Par Abdelmadjid Kaouah
Cuba ! Les souvenirs se bousculent à la porte de la mémoire.
Mais commençons par l'immédiat. L''histoire immédiate. Coup de tonnerre, Barack Obama, Président des Etats-Unis, annonce ce 18 décembre de l'année de grâce 2014 sur tous les écrans du monde que «L'Empire» avait convenu avec Cuba, en la personne de son homologue Raoul Castro, de développer de nouvelles relations bilatérales. Clap de fin du feuilleton du «blocus» décrété par feu JFK ? Finie l'image d'Epinal des «Barbudos» qui se seraient emparés de Cuba à la barbe de l'Oncle Sam, un certain 29 janvier 1959 ? Et qui le narguent depuis leur petite île en forme de crocodile depuis plus de la moitié d'un siècle... C'est trop tôt de le dire. Mais des bouleversements importants sinon radicaux risquent d'advenir dans les semaines, les mois prochains. Barack Obama, Nobel de la paix avant d'avoir accompli le moindre effort pour cette perspective, trouvera là une occasion pour passer à l'Histoire.

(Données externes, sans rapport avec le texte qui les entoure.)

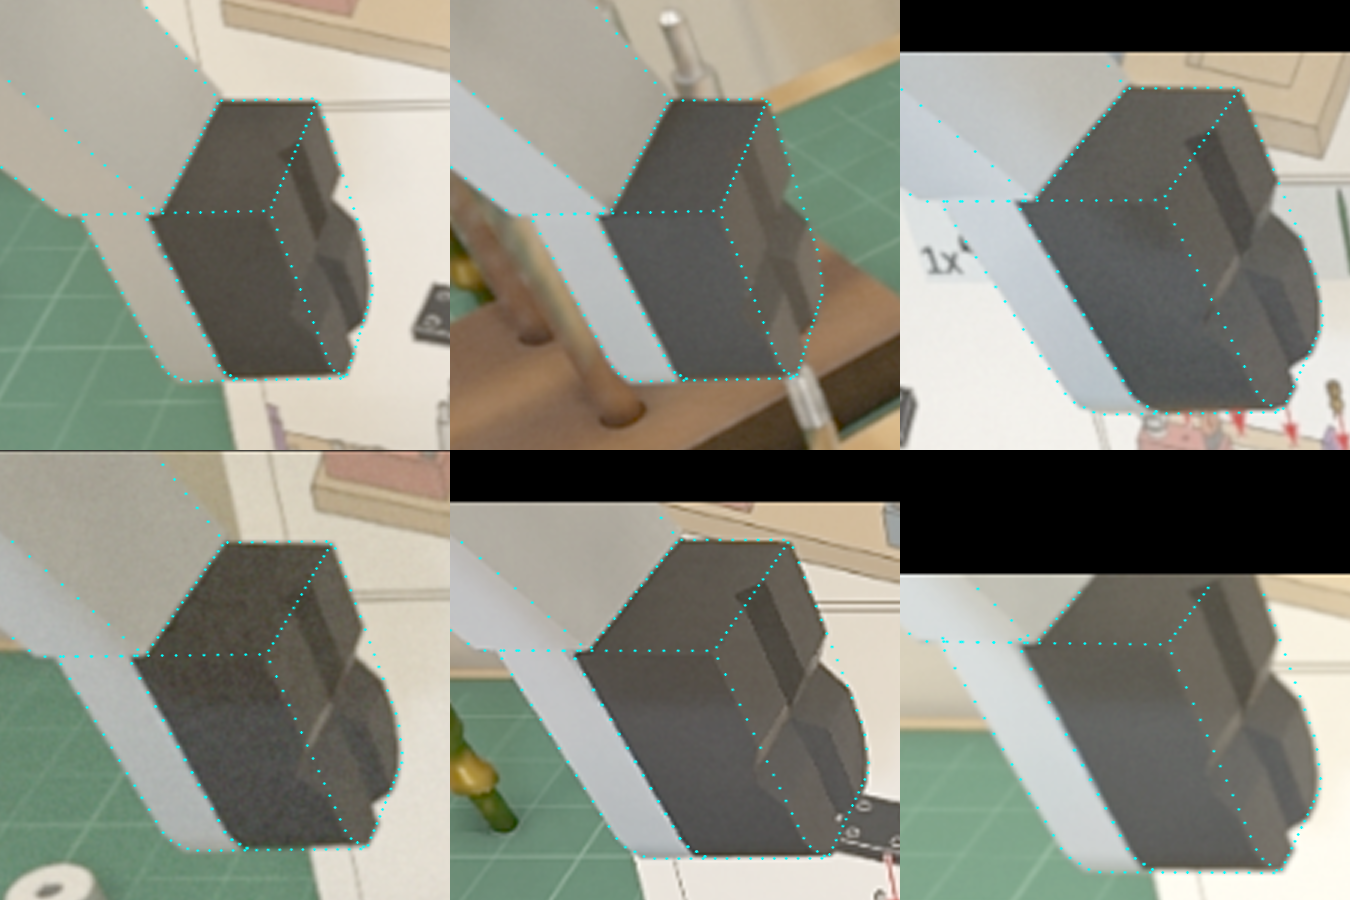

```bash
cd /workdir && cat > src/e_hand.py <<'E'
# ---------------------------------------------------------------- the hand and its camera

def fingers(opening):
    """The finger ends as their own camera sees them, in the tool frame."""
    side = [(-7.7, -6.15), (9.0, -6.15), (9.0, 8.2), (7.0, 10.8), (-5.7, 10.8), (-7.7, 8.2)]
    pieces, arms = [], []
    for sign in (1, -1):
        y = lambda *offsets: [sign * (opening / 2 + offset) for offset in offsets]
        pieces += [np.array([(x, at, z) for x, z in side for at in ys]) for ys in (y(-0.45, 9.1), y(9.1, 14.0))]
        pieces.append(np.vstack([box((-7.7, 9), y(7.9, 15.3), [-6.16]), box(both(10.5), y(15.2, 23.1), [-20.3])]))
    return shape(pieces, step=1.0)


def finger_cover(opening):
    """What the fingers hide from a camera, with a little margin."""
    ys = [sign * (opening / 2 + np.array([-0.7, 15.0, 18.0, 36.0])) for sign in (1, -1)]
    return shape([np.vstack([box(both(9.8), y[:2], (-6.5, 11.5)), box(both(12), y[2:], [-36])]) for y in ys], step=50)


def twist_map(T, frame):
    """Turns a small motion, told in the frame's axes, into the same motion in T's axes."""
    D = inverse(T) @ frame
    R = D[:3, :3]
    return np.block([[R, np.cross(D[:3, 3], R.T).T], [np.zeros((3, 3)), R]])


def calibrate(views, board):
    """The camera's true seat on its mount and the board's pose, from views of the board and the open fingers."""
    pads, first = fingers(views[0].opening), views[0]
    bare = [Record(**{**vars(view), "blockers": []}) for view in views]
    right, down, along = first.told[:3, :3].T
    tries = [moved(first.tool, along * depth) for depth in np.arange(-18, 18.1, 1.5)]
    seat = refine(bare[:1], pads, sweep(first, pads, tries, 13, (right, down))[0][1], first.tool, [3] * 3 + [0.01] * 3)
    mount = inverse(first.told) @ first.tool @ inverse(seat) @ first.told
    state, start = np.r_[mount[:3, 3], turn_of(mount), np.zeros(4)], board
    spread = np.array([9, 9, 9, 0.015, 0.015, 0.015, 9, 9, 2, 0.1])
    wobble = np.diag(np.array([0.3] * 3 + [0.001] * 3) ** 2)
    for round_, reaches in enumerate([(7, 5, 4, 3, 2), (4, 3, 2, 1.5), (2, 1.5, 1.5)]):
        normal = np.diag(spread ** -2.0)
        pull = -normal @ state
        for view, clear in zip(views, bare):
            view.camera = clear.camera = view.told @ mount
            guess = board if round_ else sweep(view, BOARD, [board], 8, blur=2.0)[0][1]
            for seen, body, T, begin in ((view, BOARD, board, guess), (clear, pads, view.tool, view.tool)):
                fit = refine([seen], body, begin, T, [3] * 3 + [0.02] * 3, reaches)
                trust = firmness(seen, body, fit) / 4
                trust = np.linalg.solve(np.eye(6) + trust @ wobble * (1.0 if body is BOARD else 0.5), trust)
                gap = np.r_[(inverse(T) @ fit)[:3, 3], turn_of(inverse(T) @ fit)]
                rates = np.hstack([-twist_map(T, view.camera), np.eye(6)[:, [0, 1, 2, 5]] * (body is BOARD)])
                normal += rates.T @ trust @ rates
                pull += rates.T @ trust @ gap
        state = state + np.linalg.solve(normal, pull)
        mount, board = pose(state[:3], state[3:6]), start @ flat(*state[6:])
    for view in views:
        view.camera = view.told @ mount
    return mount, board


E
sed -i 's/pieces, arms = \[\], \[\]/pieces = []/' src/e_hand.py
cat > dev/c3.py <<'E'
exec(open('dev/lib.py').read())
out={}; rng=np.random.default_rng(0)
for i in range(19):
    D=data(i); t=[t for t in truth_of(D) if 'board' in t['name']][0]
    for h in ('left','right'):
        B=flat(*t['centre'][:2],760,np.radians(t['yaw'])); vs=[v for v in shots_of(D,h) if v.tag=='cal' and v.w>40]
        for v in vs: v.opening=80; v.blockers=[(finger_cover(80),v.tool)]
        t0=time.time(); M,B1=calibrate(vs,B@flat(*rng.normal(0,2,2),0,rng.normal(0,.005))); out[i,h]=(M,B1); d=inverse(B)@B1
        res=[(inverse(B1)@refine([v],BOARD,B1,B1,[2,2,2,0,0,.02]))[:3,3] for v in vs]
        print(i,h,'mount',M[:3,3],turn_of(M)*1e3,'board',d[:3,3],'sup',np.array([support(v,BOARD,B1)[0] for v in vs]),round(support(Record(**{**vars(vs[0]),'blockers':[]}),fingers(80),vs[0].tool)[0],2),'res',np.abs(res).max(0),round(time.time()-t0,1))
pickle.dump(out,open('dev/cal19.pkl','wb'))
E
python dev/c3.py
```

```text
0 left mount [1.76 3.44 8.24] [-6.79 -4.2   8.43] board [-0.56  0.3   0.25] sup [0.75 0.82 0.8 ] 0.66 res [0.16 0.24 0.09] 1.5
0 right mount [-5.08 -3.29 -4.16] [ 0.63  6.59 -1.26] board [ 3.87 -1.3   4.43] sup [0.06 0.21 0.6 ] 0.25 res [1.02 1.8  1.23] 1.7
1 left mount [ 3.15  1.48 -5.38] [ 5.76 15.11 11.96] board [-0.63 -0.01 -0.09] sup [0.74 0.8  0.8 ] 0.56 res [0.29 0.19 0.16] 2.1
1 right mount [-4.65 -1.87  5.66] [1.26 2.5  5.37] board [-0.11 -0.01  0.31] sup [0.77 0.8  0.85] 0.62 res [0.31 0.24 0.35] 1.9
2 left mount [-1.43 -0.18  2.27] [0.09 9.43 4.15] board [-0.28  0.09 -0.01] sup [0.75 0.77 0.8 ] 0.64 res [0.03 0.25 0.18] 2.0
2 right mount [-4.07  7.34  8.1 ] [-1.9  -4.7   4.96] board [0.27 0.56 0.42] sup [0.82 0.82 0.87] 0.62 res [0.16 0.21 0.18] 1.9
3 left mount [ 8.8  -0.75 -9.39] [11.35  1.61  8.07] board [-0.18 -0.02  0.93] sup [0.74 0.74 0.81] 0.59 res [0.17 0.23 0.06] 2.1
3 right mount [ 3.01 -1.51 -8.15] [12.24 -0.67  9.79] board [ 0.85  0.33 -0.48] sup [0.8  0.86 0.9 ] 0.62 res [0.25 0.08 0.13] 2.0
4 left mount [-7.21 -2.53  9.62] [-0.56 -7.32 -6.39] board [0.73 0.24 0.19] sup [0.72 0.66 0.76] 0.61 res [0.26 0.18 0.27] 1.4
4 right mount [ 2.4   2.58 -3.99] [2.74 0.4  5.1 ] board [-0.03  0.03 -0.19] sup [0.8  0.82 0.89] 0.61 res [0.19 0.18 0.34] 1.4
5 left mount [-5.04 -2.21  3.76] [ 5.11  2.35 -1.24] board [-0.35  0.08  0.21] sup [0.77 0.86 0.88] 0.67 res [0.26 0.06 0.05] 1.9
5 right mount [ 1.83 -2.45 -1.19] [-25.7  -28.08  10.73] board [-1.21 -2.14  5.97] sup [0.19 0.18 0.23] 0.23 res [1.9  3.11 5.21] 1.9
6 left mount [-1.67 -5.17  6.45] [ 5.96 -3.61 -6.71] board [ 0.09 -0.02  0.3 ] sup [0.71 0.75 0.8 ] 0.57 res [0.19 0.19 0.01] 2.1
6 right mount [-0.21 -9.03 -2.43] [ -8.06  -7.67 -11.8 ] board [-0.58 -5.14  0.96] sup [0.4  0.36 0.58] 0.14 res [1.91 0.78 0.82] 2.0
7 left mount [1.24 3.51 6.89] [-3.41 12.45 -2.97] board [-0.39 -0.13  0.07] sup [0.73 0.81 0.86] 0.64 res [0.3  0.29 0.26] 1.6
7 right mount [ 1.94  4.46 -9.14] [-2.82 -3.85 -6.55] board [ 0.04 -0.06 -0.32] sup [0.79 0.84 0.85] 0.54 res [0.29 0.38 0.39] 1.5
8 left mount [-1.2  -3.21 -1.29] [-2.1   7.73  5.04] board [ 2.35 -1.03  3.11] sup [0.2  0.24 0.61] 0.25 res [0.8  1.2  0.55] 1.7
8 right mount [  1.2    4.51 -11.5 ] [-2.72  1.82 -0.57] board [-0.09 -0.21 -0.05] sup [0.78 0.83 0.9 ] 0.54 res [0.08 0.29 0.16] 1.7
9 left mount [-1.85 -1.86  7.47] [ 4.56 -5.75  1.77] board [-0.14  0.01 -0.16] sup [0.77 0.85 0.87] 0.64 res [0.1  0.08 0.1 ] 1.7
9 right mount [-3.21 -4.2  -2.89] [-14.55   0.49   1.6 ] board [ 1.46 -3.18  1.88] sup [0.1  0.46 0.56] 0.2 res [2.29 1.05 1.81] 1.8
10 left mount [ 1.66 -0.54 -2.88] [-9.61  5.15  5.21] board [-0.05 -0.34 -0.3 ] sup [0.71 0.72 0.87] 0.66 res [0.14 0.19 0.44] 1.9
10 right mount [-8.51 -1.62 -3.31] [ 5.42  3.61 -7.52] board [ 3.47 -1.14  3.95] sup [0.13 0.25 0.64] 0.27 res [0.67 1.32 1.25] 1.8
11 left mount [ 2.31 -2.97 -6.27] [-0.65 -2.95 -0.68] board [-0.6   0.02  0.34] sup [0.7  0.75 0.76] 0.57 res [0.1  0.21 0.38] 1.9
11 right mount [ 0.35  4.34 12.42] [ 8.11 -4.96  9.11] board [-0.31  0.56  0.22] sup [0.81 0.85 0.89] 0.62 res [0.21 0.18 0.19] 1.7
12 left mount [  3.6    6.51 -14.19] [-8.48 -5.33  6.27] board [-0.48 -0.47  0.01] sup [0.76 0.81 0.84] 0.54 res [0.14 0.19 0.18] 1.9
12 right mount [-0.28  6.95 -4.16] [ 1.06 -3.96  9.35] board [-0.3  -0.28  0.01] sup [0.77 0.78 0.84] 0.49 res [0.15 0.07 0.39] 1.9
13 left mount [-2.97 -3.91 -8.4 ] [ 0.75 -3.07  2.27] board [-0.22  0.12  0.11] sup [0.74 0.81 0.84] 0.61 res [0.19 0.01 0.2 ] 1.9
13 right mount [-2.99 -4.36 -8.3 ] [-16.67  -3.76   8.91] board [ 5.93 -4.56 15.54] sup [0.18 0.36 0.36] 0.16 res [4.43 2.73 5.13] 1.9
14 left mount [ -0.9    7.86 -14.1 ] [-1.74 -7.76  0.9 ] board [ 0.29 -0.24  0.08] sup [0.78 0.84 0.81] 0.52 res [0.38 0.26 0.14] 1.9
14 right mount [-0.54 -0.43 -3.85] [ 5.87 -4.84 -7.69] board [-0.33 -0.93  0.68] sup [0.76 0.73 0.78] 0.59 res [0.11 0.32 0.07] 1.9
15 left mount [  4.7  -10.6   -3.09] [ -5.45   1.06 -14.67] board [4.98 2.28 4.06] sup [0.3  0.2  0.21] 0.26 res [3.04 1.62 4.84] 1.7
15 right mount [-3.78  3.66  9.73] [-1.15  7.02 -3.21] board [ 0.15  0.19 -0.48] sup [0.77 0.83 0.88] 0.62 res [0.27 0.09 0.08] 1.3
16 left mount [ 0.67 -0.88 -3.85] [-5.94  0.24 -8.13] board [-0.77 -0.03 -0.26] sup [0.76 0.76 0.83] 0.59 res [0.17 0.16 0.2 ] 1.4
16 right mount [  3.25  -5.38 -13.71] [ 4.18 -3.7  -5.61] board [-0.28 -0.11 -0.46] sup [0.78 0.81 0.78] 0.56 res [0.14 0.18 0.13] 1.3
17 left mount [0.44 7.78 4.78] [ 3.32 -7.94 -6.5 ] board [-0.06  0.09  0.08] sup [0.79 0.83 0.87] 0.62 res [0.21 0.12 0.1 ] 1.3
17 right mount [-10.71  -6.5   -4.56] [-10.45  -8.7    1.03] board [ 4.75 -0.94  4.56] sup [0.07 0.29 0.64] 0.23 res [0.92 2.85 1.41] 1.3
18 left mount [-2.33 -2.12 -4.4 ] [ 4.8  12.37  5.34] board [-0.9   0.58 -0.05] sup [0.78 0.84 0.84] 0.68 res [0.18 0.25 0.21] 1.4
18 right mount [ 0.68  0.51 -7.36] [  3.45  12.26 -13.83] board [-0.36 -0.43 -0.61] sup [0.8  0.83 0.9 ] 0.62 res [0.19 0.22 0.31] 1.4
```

Jusque-là, bien au contraire, il a pris —certes, avec sophistication — la relève des guerres destructrices initiées par son prédécesseur, G. W. Bush. Bien sûr, il a exposé clairement, les tenants et les aboutissants d'un processus historique, les conclusions de la politique en réaction, menée par les Etats-Unis depuis l'entrée triomphale de Fidel Castro et de ses compagnons à La Havane. Les Etats-Unis ont tout essayé, le débarquement-invasion à Playa Girón (Baie des Cochons) en avril 1961 qui fut défait en 72 heures par les l'armée révolutionnaire cubaine sous la direction de son Commandante, Fidel Castro, retiré aujourd'hui du pouvoir mais bien de ce monde. Playa Girón, les plans de liquidation de la CIA, les manigances surréalistes de la maffia — comme recours du gouvernement US défaillant, ladite «crise des missiles», l'empoisonnement des récoltes, le soutien à la réaction intérieure, l'établissement d'un véritable cordon sanitaire autour de la révolution cubaine en favorisant les coups d'Etat militaires dans les pays latino-américains.
Coups d'Etat y compris contre des pouvoirs installés par les urnes comme ce fut le cas de l'Unité populaire conduite par le Dr Salvador Allende. Le Président chilien n'accepta pas de se démettre quitte à se donner la mort en forme de résistance face à une junte orchestrée par le Président US Nixon et le bon docteur Kissinger qui coule encore des jours heureux...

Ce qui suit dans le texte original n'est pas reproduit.